We must also bear in mind that abnormal variations have a strong tendency to perpetuate themselves. If a white cock mates with an ordinary peahen, the majority of the offspring are pure white.

If there be such a thing as sexual selection, and if it be, as I believe, the strongest, the most mettlesome individuals, those in which the sexual instincts reach the highest development, that attract the opposite sex, then the question arises: is there any connection between these characteristics and the size and colour of their possessor?
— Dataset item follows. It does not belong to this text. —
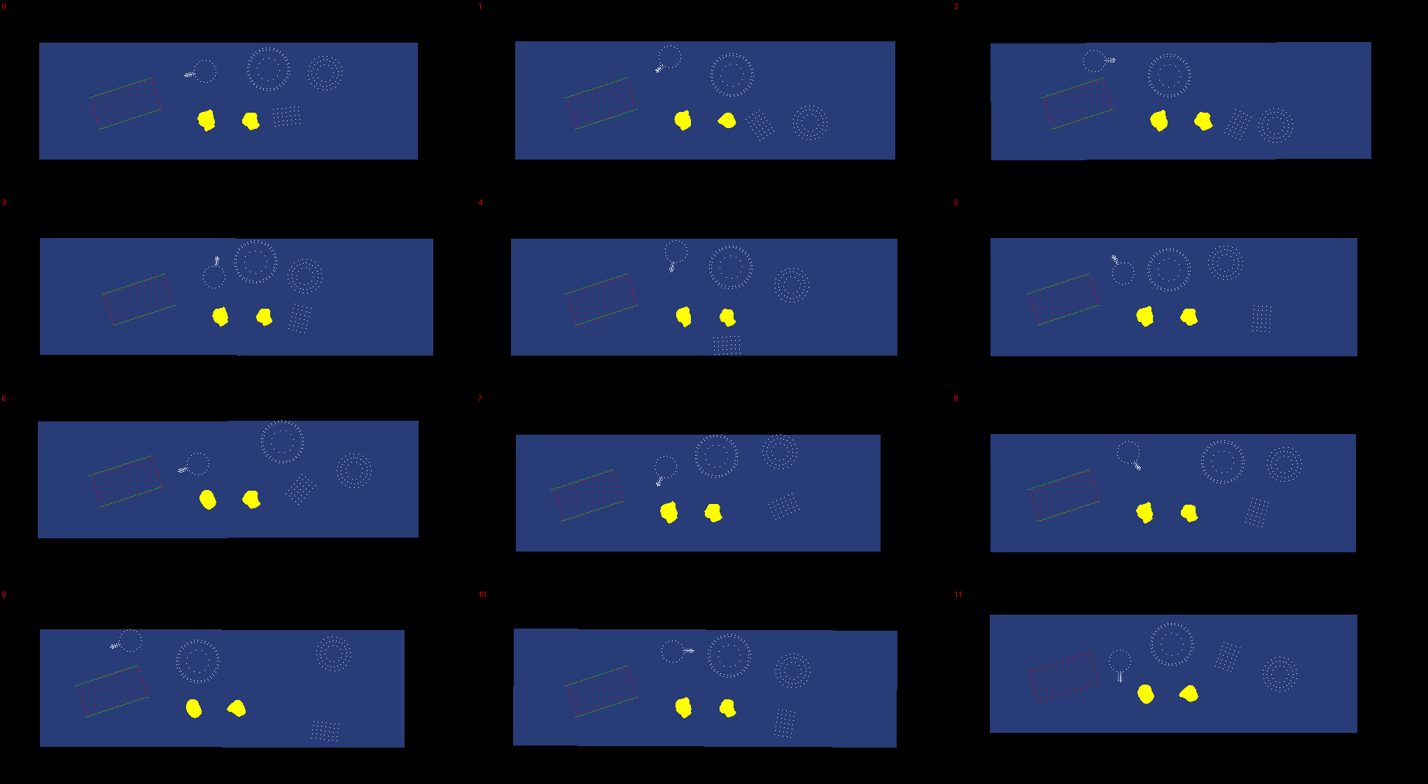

We are not in possession of sufficient data to answer this question in the affirmative. Nevertheless I believe that such a relation does exist.

The researches of Professor Pearson seem to point to the fact that there exists a definite relation between variation and fertility. For every species there is a mode or typical size and form, and from this there are deviations in all directions, and, speaking generally, the greater the deviation from the mode the less the fertility of the individual.

If this be a general law we have here a very potent factor tending to make species stable. Those individuals which deviate least from the common type are the most fertile; they produce the most offspring; moreover, they are the most numerous, hence they, by sheer force of numbers, keep a species stable. The abnormal individuals are comparatively few in number, and they beget comparatively few of their kind, so have no chance of establishing themselves and crushing out the normal type, unless natural selection steps in to their aid.

Is comparative infertility the result of feebleness of the sexual instinct? If so, sexual selection must be conducive to the stability of species.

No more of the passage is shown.